We pass any savings from negotiating more competitive rates directly to our self-funded customers, which they could in turn use to hold premiums steady for employees or to lower them in some cases.

More than 70% of our employer-sponsored members in North Carolina are enrolled in self-funded plans, which means that these employers pay the cost of their employees’ medical bills themselves rather than relying on UnitedHealthcare to pay those claims.

As the prices for health care continue to rise, employers have less money available to help grow the business through things like investments in new technologies or salary increases for hard-working employees.

WakeMed’s pattern of delay and misinformation

WakeMed has continued to stall and delay the negotiation

We have attempted to engage in good-faith discussions with WakeMed with the goal of reaching an agreement.

We delivered a proposal on July 21 that included market-competitive rates. WakeMed then spent the next three months only engaging in limited discussions and refused to provide a comprehensive proposal.

WakeMed finally sent us its first complete proposal on Oct. 30, only two weeks before the contract is set to expire on Nov. 15.

This behavior is nothing new for WakeMed, which repeatedly puts its patients in the middle of public disputes

WakeMed is employing the same playbook tactic that it deployed during our last negotiation in 2022 and with three other large health plans over the past two years:

The pattern is clear, and there is one common denominator – WakeMed.

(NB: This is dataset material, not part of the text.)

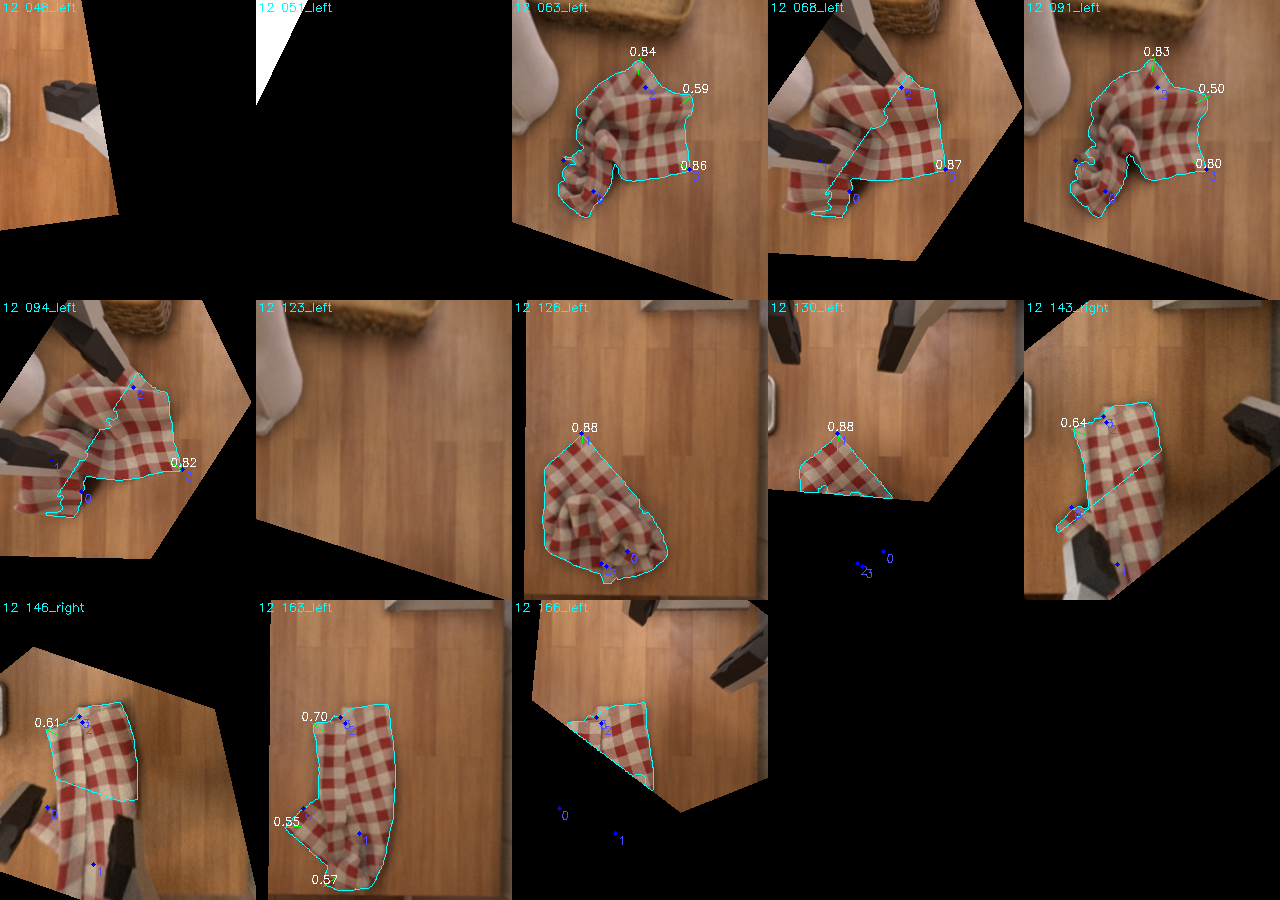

It is evident by the health system’s past behavior that it is not focused on what’s best for North Carolina businesses or their employees.

Instead, WakeMed continues to deploy a playbook that includes delaying negotiation efforts while using its patients as leverage, presumably in an effort to obtain exactly what the health system wants. 

WakeMed’s allegations around denials are not true

These false claims are nothing more than a distraction from our goal of reaching an agreement that is affordable for consumers and employers.

In fact, WakeMed’s experience is consistent with claims approvals data we've reported publicly: Get the facts: How many claims are denied?.

At UnitedHealthcare, we approve and pay 90% of claims shortly after they’re submitted. The remaining 10% go through an additional review process.

We verify the patient is a UnitedHealthcare member, check for duplicate claims, confirm that the physician has submitted the necessary clinical documentation, ensure the service is a covered benefit, and assess whether the service aligns with the most up-to-date, evidence-based clinical guidelines.

After this additional review process is completed, UnitedHealthcare’s claims approval rate stands at 98% for claims for eligible members, when submitted in a timely manner with complete information, and after duplicate claims are removed.

The majority of WakeMed’s claims that are not approved are duplicate submissions, where the provider submitted the same claim more than once, claims missing required information, and claims where the patient isn’t even a UnitedHealthcare member.

These false accusations are yet another common playbook tactic by WakeMed. The health system has made similar allegations against other large payers in North Carolina regarding claims denials over the past two years.

The fact is that a vast majority of WakeMed’s claims were approved and paid timely. Out of those that were not approved, the majority were preventable and would have otherwise been approved if not for an issue in WakeMed’s internal processes.

We continue to offer to assist and collaborate with WakeMed in helping them improve its administrative processes.

WakeMed has demonstrated a pattern of making false, inflammatory accusations

WakeMed has falsely stated that our rates have not kept up with the rising costs of healthcare. WakeMed has received meaningful rate increases annually over the past several years.

Based on WakeMed’s own self-reporting in 2024, its hospital margin on UnitedHealthcare commercial plans was 47%, which means that we are currently paying WakeMed nearly double their costs. Yet WakeMed is still demanding additional rate increases of nearly 40%.